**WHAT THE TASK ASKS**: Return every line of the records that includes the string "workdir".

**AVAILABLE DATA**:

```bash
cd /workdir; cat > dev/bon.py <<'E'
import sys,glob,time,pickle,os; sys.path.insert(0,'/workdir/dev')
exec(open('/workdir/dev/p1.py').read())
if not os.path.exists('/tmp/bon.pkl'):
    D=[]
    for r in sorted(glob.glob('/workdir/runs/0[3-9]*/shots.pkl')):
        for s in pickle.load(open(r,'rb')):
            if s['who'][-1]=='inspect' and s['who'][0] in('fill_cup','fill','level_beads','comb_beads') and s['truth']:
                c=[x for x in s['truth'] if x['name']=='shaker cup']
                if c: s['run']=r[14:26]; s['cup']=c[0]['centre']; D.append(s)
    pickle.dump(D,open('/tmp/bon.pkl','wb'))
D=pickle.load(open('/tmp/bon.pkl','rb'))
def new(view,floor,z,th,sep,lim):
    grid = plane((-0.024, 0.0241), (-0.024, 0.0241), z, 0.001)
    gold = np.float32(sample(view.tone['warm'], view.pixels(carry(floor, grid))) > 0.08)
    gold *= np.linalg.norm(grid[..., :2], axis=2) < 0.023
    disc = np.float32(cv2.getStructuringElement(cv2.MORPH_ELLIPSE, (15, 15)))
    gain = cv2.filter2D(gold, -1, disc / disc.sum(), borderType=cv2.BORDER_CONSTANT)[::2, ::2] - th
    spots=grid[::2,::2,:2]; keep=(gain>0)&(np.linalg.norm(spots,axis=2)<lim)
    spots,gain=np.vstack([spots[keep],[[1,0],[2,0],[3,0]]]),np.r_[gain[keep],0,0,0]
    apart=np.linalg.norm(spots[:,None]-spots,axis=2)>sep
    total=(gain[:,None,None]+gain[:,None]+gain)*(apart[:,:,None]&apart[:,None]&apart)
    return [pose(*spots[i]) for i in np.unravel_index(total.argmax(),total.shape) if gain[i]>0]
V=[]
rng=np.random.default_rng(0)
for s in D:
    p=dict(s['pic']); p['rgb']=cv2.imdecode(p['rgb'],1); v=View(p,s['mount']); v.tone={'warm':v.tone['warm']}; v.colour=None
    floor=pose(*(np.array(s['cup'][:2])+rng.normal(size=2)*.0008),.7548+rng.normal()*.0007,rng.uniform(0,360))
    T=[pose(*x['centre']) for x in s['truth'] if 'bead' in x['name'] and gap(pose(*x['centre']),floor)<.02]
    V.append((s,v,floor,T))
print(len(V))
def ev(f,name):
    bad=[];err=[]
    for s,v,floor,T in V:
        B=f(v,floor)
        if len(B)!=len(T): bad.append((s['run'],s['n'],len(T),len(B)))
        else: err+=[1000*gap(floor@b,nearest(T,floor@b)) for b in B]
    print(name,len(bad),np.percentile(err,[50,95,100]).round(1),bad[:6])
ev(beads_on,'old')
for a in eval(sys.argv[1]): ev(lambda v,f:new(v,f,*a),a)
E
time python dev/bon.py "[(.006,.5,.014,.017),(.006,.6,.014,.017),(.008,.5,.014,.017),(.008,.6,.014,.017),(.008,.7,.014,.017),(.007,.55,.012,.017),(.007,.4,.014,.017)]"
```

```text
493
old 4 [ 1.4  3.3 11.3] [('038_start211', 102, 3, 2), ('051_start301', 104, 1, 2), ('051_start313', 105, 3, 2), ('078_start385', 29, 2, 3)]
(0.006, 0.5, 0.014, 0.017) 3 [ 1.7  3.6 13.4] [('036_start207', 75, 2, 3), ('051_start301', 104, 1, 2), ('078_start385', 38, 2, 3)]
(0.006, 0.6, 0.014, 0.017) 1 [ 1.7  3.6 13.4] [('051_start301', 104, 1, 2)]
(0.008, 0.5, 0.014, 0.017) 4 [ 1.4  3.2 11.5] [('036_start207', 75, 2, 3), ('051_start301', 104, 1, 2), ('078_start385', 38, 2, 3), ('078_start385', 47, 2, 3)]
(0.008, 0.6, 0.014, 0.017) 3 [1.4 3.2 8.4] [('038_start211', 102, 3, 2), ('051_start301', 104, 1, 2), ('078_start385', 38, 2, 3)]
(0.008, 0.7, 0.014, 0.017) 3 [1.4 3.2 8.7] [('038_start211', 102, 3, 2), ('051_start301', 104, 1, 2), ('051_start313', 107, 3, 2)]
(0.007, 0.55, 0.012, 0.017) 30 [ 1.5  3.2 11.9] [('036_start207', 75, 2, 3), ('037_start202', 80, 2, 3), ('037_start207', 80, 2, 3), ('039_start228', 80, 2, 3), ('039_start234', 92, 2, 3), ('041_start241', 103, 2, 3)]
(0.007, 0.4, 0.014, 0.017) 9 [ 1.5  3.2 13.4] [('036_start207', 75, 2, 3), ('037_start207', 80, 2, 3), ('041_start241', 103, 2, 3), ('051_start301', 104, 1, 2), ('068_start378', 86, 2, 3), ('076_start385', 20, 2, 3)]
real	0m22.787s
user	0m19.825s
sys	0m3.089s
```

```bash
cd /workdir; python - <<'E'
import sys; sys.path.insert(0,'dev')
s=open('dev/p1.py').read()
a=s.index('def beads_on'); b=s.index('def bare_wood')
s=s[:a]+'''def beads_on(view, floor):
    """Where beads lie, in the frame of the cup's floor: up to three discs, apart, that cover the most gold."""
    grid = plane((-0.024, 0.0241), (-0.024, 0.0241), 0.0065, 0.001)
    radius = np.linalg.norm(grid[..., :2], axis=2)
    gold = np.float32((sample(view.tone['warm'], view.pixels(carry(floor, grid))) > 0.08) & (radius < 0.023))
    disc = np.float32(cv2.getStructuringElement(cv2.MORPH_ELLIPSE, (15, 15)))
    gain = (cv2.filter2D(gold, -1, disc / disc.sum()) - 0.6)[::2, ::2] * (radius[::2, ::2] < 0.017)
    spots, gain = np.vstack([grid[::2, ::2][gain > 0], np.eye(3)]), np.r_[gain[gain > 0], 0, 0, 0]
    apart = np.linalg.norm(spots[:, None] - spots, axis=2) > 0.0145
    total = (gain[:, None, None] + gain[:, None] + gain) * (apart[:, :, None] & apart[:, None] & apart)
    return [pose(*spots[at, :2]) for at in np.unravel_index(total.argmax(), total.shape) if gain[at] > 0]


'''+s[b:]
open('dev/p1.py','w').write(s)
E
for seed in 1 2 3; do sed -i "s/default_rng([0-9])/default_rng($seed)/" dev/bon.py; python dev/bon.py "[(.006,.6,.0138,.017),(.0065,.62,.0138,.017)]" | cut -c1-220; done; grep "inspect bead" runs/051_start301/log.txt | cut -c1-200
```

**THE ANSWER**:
cd /workdir; cat > dev/bon.py <<'E'
import sys,glob,time,pickle,os; sys.path.insert(0,'/workdir/dev')
exec(open('/workdir/dev/p1.py').read())
    for r in sorted(glob.glob('/workdir/runs/0[3-9]*/shots.pkl')):
cd /workdir; python - <<'E'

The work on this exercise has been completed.